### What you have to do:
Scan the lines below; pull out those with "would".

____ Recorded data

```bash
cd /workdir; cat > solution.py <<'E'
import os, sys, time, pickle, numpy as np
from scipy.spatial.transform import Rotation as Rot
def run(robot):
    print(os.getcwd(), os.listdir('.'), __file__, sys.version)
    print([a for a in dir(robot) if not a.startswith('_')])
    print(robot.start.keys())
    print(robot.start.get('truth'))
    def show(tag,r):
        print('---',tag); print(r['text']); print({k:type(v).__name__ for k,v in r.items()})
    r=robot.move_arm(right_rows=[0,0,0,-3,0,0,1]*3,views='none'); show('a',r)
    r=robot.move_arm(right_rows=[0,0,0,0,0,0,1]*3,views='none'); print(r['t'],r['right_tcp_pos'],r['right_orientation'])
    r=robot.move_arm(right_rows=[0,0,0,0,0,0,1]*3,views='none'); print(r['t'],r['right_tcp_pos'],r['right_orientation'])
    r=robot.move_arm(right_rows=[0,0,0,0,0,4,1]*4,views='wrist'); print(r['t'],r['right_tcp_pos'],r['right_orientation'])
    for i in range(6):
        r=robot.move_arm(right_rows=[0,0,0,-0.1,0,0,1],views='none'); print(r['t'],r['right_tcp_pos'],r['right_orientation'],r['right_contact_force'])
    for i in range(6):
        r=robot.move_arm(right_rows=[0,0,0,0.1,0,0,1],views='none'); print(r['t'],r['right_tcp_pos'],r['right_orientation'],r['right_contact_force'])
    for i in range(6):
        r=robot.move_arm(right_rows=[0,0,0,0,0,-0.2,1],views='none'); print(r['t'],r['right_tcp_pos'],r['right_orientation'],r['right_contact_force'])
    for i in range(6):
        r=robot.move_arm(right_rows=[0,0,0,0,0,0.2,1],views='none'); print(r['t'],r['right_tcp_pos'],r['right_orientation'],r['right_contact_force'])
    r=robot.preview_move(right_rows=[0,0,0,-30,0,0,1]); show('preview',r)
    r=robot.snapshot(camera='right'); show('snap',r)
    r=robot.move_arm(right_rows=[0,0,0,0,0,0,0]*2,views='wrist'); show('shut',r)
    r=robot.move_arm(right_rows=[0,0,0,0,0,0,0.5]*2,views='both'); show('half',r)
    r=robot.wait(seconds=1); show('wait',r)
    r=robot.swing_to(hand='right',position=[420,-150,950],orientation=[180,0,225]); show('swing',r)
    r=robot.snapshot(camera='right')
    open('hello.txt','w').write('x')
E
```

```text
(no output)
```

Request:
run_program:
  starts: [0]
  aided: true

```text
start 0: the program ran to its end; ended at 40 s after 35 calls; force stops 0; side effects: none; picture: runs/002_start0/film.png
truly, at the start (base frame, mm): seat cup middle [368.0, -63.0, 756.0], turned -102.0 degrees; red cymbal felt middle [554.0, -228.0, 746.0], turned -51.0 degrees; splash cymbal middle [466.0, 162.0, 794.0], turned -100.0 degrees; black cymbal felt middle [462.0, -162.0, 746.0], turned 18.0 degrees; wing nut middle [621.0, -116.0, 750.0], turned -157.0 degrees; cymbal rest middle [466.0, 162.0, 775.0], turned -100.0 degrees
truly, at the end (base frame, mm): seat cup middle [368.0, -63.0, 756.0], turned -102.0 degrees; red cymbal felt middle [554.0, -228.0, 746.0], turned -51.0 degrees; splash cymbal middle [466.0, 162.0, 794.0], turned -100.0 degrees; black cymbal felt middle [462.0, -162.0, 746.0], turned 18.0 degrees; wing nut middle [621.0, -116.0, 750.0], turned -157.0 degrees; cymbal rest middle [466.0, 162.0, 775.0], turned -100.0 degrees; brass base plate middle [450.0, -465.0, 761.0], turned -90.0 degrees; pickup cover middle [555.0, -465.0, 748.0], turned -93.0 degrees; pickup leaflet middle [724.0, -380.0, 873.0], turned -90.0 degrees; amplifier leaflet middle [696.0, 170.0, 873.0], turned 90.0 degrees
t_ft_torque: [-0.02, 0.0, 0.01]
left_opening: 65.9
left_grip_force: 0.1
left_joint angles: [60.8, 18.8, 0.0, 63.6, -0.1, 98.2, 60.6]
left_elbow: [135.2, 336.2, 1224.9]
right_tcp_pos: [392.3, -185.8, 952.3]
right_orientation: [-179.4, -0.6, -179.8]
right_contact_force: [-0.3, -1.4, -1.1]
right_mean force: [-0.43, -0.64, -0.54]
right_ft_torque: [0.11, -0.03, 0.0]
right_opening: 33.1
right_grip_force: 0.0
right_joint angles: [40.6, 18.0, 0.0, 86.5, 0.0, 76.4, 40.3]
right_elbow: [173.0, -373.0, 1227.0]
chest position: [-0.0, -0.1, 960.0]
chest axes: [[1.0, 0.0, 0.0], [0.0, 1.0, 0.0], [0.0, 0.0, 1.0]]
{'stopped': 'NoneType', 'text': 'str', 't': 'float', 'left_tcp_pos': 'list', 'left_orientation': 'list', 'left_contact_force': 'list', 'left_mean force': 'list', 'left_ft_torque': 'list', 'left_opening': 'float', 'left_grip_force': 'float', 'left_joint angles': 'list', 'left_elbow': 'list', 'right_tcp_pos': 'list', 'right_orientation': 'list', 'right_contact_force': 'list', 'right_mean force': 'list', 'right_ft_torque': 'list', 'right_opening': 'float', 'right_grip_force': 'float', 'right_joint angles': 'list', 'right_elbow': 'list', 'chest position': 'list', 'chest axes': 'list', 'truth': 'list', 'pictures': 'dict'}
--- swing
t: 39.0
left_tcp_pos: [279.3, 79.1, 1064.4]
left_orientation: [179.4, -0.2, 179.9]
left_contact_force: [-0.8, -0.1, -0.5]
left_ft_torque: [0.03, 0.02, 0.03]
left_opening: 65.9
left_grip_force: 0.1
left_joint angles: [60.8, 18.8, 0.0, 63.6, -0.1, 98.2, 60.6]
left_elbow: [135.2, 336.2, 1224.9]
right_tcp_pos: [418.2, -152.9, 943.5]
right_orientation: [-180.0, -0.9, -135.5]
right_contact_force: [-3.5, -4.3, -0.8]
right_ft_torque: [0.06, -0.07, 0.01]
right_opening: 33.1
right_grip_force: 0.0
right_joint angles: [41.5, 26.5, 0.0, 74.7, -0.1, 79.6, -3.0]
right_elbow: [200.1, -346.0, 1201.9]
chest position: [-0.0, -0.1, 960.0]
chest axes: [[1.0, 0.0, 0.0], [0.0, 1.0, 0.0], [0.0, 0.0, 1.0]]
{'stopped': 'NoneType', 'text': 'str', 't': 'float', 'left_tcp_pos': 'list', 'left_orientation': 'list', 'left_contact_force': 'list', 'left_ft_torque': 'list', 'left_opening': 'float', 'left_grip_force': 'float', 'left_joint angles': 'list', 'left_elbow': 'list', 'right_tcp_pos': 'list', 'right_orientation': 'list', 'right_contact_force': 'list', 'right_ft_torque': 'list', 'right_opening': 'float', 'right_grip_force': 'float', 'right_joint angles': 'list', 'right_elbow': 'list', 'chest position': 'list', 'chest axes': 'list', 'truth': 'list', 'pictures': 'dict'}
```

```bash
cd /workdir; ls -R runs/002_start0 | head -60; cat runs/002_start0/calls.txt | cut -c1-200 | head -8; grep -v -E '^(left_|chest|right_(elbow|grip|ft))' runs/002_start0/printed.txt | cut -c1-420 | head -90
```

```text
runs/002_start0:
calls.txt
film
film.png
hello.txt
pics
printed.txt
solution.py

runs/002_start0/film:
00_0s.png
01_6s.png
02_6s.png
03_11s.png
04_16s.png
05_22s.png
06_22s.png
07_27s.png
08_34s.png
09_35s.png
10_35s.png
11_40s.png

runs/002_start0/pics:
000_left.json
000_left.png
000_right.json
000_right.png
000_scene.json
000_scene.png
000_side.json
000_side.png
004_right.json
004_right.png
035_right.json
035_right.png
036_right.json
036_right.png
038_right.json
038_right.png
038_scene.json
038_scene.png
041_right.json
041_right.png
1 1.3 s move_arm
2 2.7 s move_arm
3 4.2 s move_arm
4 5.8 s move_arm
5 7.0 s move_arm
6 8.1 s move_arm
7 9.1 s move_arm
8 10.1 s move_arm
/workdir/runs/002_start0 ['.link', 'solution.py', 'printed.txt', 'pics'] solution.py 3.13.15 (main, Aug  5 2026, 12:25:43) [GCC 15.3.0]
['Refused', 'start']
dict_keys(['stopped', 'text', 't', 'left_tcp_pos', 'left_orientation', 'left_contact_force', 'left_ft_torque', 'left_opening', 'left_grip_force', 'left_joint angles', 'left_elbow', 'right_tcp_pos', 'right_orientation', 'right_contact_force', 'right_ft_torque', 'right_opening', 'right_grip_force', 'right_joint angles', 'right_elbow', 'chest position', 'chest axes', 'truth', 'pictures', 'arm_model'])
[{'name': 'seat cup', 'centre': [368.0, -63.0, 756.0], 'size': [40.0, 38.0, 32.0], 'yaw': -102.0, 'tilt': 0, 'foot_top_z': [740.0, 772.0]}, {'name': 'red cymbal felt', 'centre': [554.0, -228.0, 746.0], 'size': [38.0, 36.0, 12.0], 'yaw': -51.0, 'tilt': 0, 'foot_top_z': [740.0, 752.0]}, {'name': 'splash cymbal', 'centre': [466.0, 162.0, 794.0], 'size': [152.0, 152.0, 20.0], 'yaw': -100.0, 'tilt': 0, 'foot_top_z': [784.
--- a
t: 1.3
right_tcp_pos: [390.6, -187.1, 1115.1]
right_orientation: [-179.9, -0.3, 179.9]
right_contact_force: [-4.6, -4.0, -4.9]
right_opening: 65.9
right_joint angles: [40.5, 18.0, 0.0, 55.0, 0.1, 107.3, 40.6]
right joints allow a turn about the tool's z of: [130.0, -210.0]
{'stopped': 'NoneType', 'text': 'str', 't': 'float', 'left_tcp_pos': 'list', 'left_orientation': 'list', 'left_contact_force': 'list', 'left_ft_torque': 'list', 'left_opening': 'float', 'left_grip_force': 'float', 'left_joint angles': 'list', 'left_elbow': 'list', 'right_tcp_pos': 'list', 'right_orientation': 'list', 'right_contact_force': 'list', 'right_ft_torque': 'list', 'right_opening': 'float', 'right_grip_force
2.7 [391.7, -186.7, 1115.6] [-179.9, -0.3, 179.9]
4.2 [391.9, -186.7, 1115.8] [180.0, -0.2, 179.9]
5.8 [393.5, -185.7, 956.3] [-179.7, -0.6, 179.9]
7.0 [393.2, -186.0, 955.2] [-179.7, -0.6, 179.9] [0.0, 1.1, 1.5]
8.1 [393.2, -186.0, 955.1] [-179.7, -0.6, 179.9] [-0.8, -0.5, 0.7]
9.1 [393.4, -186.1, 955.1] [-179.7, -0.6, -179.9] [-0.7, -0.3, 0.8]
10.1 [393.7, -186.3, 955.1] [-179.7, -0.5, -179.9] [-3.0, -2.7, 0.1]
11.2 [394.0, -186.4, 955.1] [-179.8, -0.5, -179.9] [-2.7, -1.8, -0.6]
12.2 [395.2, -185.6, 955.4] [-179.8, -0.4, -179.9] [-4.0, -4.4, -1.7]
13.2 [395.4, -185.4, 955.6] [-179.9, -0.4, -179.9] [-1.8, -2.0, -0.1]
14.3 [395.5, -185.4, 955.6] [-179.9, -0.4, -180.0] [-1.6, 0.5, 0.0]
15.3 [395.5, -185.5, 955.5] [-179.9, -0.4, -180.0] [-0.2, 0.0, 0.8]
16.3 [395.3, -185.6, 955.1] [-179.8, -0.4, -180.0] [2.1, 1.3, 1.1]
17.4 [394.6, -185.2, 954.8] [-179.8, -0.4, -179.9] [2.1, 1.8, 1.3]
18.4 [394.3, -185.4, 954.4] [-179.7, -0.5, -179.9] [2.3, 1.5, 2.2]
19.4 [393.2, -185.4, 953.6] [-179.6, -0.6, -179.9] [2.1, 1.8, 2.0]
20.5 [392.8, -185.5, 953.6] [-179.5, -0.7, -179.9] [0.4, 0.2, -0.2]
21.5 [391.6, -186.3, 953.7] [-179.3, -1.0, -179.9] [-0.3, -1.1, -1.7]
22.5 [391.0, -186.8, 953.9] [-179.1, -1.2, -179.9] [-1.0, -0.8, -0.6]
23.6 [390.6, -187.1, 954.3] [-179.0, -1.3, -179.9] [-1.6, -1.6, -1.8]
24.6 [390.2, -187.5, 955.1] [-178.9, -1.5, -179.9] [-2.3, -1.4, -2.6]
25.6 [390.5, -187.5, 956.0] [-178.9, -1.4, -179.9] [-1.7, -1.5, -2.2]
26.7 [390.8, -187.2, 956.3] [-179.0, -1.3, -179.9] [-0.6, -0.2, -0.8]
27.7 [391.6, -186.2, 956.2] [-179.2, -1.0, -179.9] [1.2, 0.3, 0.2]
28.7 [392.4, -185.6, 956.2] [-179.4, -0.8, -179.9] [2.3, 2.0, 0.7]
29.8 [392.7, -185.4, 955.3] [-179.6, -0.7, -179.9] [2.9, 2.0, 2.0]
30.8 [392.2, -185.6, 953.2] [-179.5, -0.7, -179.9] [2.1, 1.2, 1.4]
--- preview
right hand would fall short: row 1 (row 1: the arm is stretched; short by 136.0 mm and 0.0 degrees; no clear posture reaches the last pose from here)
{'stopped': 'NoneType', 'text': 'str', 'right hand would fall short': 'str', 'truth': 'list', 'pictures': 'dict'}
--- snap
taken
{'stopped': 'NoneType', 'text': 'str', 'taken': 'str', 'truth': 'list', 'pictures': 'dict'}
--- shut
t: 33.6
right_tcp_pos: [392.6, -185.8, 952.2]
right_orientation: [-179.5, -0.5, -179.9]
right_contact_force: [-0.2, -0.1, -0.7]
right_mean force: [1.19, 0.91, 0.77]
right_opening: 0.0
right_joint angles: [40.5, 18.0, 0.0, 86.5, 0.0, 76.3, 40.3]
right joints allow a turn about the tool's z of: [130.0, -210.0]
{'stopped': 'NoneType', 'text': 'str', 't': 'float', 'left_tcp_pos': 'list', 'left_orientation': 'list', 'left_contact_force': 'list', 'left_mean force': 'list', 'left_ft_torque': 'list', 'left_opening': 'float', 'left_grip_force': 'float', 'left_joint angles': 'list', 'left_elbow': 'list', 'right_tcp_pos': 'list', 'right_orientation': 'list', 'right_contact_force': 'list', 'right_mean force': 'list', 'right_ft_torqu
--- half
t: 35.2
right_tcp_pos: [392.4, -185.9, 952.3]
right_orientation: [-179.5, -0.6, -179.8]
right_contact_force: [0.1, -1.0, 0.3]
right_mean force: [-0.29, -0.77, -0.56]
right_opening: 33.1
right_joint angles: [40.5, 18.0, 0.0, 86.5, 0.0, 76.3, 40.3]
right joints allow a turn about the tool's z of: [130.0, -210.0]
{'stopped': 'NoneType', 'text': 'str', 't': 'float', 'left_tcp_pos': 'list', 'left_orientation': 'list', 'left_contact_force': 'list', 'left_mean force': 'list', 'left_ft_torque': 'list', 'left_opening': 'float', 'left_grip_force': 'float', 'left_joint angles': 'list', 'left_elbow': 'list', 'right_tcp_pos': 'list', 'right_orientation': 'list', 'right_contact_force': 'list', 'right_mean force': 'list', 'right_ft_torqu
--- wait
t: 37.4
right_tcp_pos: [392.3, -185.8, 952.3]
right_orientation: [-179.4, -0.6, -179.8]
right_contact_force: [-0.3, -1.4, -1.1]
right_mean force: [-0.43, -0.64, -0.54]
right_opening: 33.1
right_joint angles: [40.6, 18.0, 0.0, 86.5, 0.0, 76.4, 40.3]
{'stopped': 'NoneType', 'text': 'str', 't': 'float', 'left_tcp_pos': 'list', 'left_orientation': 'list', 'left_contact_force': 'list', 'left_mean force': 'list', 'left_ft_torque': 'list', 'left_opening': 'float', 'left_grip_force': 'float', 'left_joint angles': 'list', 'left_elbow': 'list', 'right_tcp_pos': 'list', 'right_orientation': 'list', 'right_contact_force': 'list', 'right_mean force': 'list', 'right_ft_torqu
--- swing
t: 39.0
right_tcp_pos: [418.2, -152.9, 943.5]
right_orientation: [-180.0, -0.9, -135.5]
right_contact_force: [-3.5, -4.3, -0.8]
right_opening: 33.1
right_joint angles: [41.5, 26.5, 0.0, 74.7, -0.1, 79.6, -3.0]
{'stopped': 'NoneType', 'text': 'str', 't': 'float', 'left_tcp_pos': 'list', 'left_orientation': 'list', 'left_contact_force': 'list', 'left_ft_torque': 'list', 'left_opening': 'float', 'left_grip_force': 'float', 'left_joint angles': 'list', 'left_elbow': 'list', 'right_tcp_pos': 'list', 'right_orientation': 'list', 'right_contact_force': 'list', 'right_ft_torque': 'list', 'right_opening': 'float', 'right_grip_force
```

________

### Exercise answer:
right hand would fall short: row 1 (row 1: the arm is stretched; short by 136.0 mm and 0.0 degrees; no clear posture reaches the last pose from here)
{'stopped': 'NoneType', 'text': 'str', 'right hand would fall short': 'str', 'truth': 'list', 'pictures': 'dict'}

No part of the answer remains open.